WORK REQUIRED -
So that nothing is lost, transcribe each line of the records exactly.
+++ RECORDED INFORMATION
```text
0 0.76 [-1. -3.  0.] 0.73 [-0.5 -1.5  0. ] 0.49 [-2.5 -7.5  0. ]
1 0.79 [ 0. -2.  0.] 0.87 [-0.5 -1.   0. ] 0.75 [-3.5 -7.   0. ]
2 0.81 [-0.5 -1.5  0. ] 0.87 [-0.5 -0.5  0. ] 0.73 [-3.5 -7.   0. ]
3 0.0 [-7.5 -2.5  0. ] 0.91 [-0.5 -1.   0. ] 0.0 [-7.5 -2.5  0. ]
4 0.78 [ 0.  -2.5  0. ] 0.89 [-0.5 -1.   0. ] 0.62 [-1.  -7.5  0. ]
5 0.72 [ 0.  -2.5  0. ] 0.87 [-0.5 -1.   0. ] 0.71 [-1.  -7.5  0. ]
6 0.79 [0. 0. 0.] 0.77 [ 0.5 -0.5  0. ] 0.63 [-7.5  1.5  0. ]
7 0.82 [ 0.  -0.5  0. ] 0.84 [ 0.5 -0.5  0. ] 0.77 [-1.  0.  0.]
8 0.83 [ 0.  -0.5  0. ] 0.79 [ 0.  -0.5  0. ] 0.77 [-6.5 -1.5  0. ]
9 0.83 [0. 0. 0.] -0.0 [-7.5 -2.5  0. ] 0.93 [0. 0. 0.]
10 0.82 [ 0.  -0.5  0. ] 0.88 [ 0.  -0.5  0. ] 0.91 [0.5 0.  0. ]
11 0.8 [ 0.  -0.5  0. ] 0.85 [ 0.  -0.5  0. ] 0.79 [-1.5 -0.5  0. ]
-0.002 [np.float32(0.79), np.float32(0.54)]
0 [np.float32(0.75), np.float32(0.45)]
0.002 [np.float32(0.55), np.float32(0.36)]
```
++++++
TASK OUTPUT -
```text
0 0.76 [-1. -3.  0.] 0.73 [-0.5 -1.5  0. ] 0.49 [-2.5 -7.5  0. ]
1 0.79 [ 0. -2.  0.] 0.87 [-0.5 -1.   0. ] 0.75 [-3.5 -7.   0. ]
2 0.81 [-0.5 -1.5  0. ] 0.87 [-0.5 -0.5  0. ] 0.73 [-3.5 -7.   0. ]
3 0.0 [-7.5 -2.5  0. ] 0.91 [-0.5 -1.   0. ] 0.0 [-7.5 -2.5  0. ]
4 0.78 [ 0.  -2.5  0. ] 0.89 [-0.5 -1.   0. ] 0.62 [-1.  -7.5  0. ]
5 0.72 [ 0.  -2.5  0. ] 0.87 [-0.5 -1.   0. ] 0.71 [-1.  -7.5  0. ]
6 0.79 [0. 0. 0.] 0.77 [ 0.5 -0.5  0. ] 0.63 [-7.5  1.5  0. ]
7 0.82 [ 0.  -0.5  0. ] 0.84 [ 0.5 -0.5  0. ] 0.77 [-1.  0.  0.]
8 0.83 [ 0.  -0.5  0. ] 0.79 [ 0.  -0.5  0. ] 0.77 [-6.5 -1.5  0. ]
9 0.83 [0. 0. 0.] -0.0 [-7.5 -2.5  0. ] 0.93 [0. 0. 0.]
10 0.82 [ 0.  -0.5  0. ] 0.88 [ 0.  -0.5  0. ] 0.91 [0.5 0.  0. ]
11 0.8 [ 0.  -0.5  0. ] 0.85 [ 0.  -0.5  0. ] 0.79 [-1.5 -0.5  0. ]
-0.002 [np.float32(0.79), np.float32(0.54)]
0 [np.float32(0.75), np.float32(0.45)]
0.002 [np.float32(0.55), np.float32(0.36)]
```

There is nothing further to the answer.